Liputan6.com, Aceh - Fakta baru mengenai kasus kekerasan seksual terhadap seorang anak yang berusia 14 tahun asal Aceh Barat terungkap melalui kronologi hasil pendalaman pihak LBH Banda Aceh yang merupakan pendamping hukum korban. Dari hasil mendalami cerita korban tersebut, kemungkinan banyak pihak yang bisa diseret atau diletakkan satu barisan dengan pelaku, Fdhl (22) dalam kasus ini.
Pertama, teman pelaku yang datang beberapa saat setelah pelaku menemui korban sebelum pelaku mengancam korban dengan pisau sampai menganiaya dengan cara menjambak rambutnya. Teman pelaku adalah orang yang membawa sepeda motor korban serta orang yang menyuruh pelaku untuk segera membawa pergi korban dari tempat itu jika tidak ingin aksinya ketahuan.
Kedua, kakak dan nenek pelaku di Aceh Timur yang sempat memaksa korban untuk menikah dengan pelaku setiba mereka di sana. Ketika korban menolak, kakak pelaku sempat melontarkan kata-kata yang bunyinya menyuruh pelaku untuk memerkosa korban saja—ucapan kakaknya dibalas pelaku dengan mengatakan bahwa memang hal itu yang diinginkannya.
Advertisement
Malam itu, keluarganya menyuruh pelaku membawa masuk korban ke dalam kamar untuk beristirahat sementara mereka akan menginap ke rumah kakak pelaku yang ada di sebelah.
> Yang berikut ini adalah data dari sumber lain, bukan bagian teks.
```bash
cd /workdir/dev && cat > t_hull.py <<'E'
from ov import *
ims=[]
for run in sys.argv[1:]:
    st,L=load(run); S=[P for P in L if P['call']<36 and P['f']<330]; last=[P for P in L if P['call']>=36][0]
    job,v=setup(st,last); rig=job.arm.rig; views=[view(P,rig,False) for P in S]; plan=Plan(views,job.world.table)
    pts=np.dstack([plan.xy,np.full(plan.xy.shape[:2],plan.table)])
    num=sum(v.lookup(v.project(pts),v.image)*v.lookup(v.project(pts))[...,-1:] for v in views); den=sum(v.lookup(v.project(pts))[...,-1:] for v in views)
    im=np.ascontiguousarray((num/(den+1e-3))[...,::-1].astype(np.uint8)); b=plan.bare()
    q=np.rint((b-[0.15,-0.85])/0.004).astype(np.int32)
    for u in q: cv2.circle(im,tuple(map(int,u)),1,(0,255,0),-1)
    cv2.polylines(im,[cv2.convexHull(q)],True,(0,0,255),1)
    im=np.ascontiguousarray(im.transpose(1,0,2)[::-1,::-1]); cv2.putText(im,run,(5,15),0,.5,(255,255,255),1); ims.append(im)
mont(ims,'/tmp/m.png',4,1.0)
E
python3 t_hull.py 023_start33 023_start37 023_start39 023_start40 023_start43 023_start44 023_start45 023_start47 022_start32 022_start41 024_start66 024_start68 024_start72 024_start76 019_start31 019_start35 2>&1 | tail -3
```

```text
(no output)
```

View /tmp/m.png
Pelaku melakukan rudapaksa kepada korban sebanyak 3 kali pada malam itu, dan kembali melakukan sebanyak 2 kali keesokan harinya.
Ketika pelaku membawa pulang korban ke Aceh Barat, ia sempat dititipkan ke abang kandung pelaku sebelum korban dibawa ke kantor kepala desa di mana pelaku tinggal sampai ia dibawa ke kantor kepolisian tingkat sektor setempat. Sementara itu, pelaku dibawa melarikan diri oleh sepupunya.
Melihat pola yang terkesan telah diatur sedemikian rupa ini, tampak bahwa keluarga pelaku bermufakat agar pelaku bisa melakukan rudapaksa terhadap korban. Kendati demikian, perlu dicatat bahwa hal ini perlu dikembangkan dengan serius oleh aparat penegak hukum.
Dalam Pasal 76E Undang-Undang Perlindungan Anak (UUPA), setiap orang dilarang melakukan kekerasan atau ancaman kekerasan, memaksa, melakukan tipu muslihat, melakukan serangkaian kebohongan, atau membujuk anak untuk melakukan atau membiarkan dilakukan perbuatan cabul.
Sementara, dalam Pasal 82 ayat 1, disebutkan bahwa setiap orang yang melanggar ketentuan sebagaimana dimaksud dalam Pasal 76E dipidana dengan pidana penjara paling singkat 5 (lima) tahun dan paling lama 15 (lima belas) tahun dan denda paling banyak Rp5.000.000.000,00 (lima miliar rupiah).
Jika pengakuan korban benar, maka keluarga pelaku masuk dalam perbuatan membiarkan sehingga mereka patut diseret dalam pengembangan kasus ini. Akan tetapi, hingga saat ini kepolisian masih berkutat dengan pelaku utama saja.
Catatan:
Dalam berita sebelumnya, tindakan rudapaksa dilakukan sebanyak 3 kali, namun terungkap dalam kronologi hasil pendalaman LBH Banda Aceh, dilakukan sebanyak 5 kali.
Ketika membawa pulang korban, pelaku menitipkannya kepada abang kandung pelaku, namun terungkap dalam kronologi hasil pendalaman LBH Banda Aceh, yang menjemput adalah abang kandung pelaku.